Is it Time You Change Your Bad Financial Habits?

It’s time for some entrepreneurs to admit that they keep too much information in their heads; time to end the excuses about not being good with numbers; and time to acknowledge that while you do have good financial records, you never look at them, because you think they exist only to simplify tax reporting.

If this is you, well, it’s time to change your practices.

Solid accounting information gives you tangible verification of the direction your business is going. To obtain this, it’s all about great bookkeeping practices.

Just try tweaking your budget; measuring the impact of growth on your cash flow; preparing for seasonal downturns; and planning for infrequent payments without relying upon superior bookkeeping. Executing these without supporting financial data is like trying to explain baseball to someone from another planet.

Planning big projects

In planning for major expenditures, you need accurate bookkeeping records. Your financial statements give you enough information to anticipate a variety of extraordinary cash needs. For example, if rising sales necessitate new equipment and personnel, knowing where you stand is infinitely better than scrambling to react to situations as they arise.

Upgrades to computers and software are inevitable. Slow periods are the ideal time to complete upgrades. This calls for retaining profits from more prosperous times; recurring fluctuations in revenue will be easier to withstand if you can predict them, and accounting data tells you which phase you’re experiencing. Forecast these events in advance, create a reserve for the necessary funds, and plan for the effect of borrowing.

Collecting income

Bookkeeping systems are not infallible. They require oversight, which is ultimately the business owner’s responsibility. Start by making sure that all deposits are correctly recorded. Each deposit could comprise a combination of revenue, cash infusions from personal funds, loans from financial institutions, or reimbursements. Your bookkeeper needs your guidance to ensure they are correctly recorded.

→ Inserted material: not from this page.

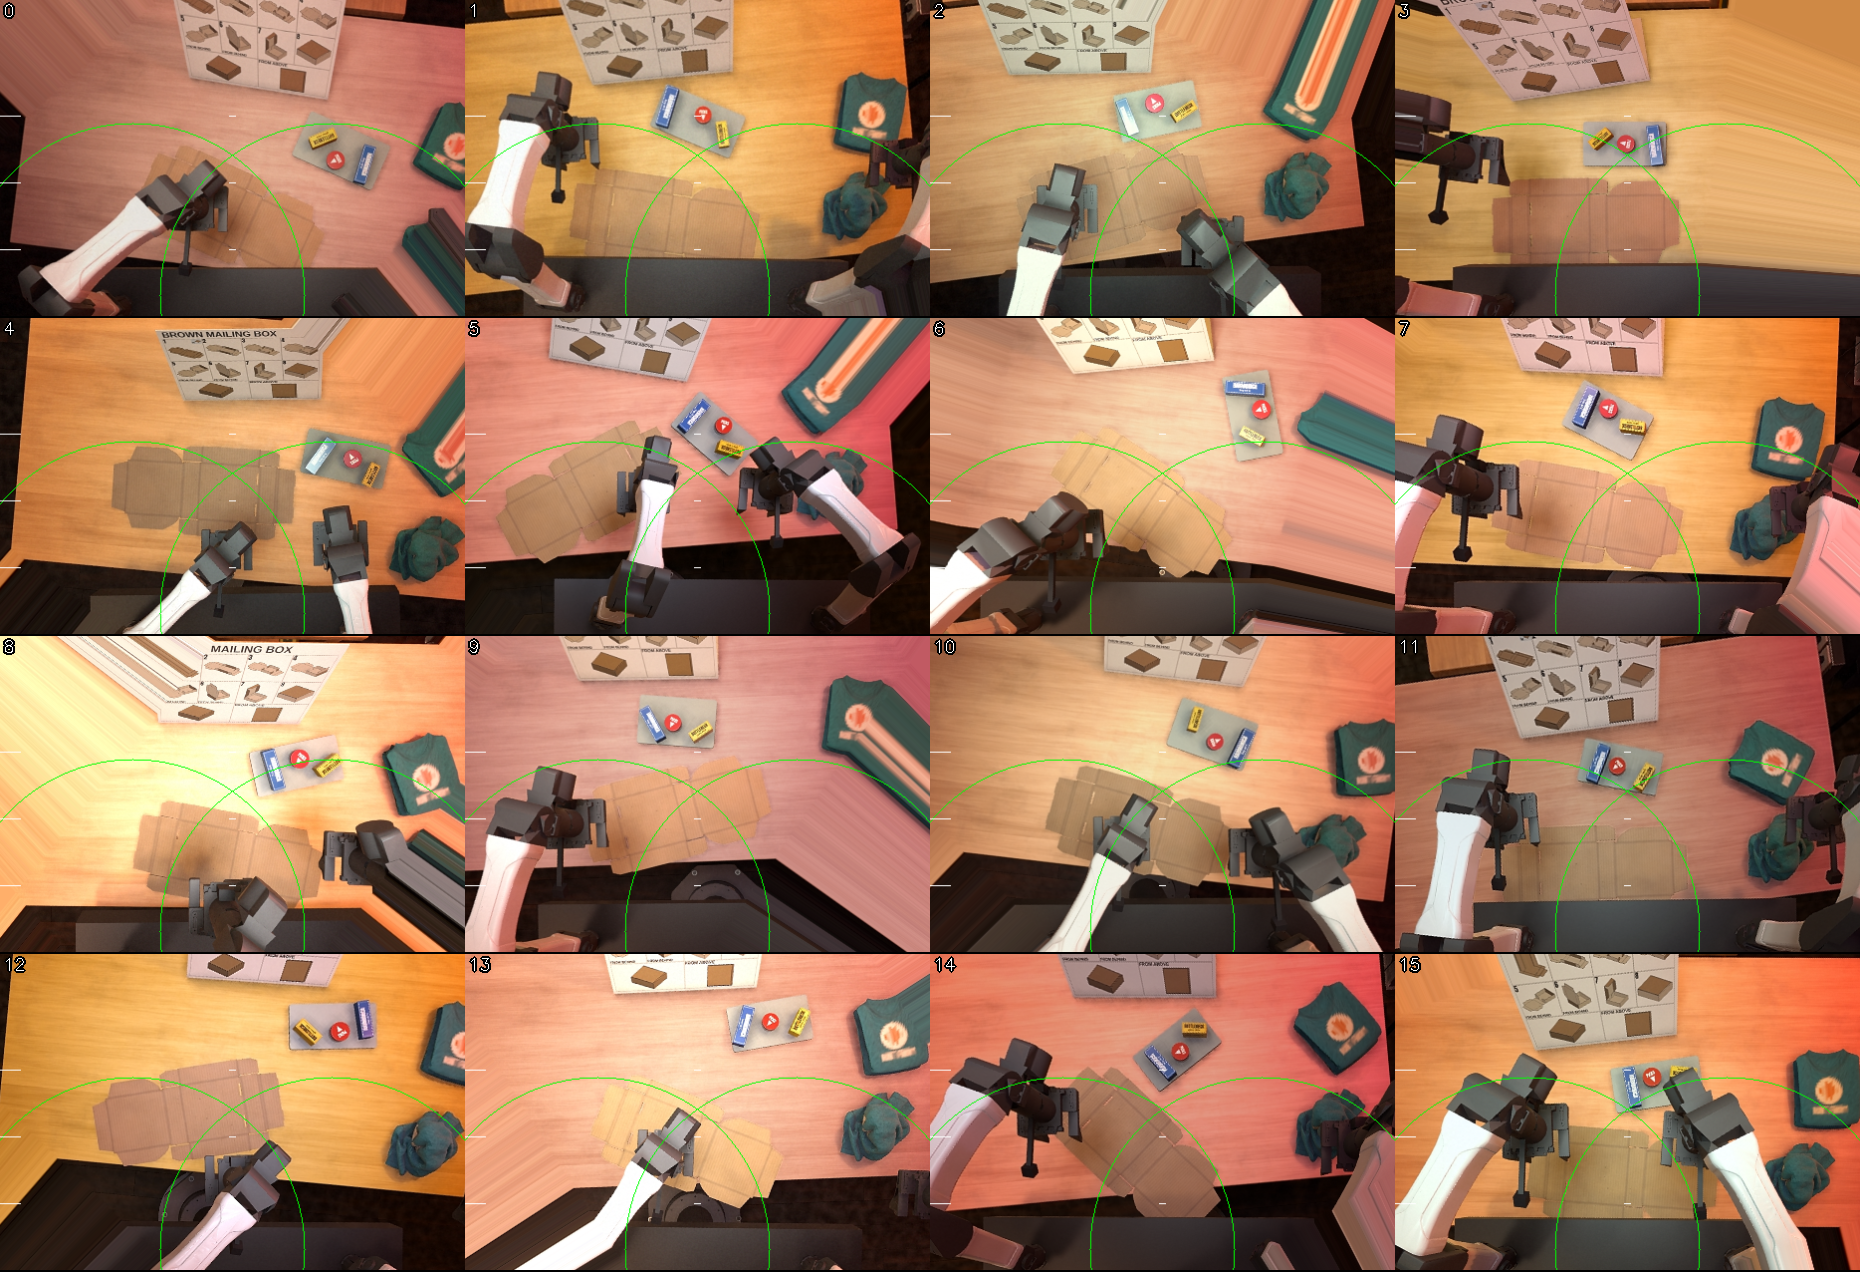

Just because you have accounting software doesn’t guarantee accuracy. Ensure the correct dates are recorded for invoices generated by the program. Apply all payments to the invoices. Avoid assigning deposits to a catchall income account; it doesn’t allow tracking of outstanding customer balances. Develop a process for issuing second invoices, making phone calls, charging late fees, and collecting on a timely basis.

Managing cash outflow

Careful scrutiny of financial statements ensures you are setting aside enough money for all your liabilities. Maintain a close watch on what you owe, including your tax obligations. Know when payments are due. Study your cash availability. You often can work out an extended payment plan with key suppliers, but you must act well before due dates arise.

Paying the IRS late always results in penalties and interest assessments. Tax payments should be a top priority. Payroll taxes are the most crucial, because these are essentially amounts that belong to your employees, but you also need to anticipate your own income tax consequences.

Wise business operators with long histories of success have learned the importance of staying on top of their financials. Will you?

Three Numbers that Lead to a Successful Financial Dialog

As most successful entrepreneurs know, you don’t just visit your accountant at tax time. You should meet with him or her annually just to discuss the direction of your business.

Accountants have clients in various industries at different stages of growth. The dialog with your accountant will help you compare your results with other enterprises of your size or in your field.

However, to ensure the dialog is useful, there are three crucial numbers that you need to know:

Revenue: Many entrepreneurs fall into the trap of stating how much money they made by referring only to top-line revenue. That amount is what you have been paid or promised. Revenue is a key figure, because it must grow if you want greater profit; however, it must be used advisedly.

Profit: A more substantial value of what you actually made is profit. That bottom line figure gives your accountant plenty of information – particularly when he or she compares it to your revenue. The gap between revenue and profit reveals expenses that confront you, even if sales decline.

You can learn how your profit margin compares to other businesses, but you also can see the factors that contribute to your profits. Your ultimate goal is to discover what projects or products generate the most profit.

Cash flow: Lastly, you must understand your cash flow and how it’s trending. Healthy cash flow is the primary focus of a sound business. Ask your accountant to help calculate cash flow and judge how it’s impacted by potential changes.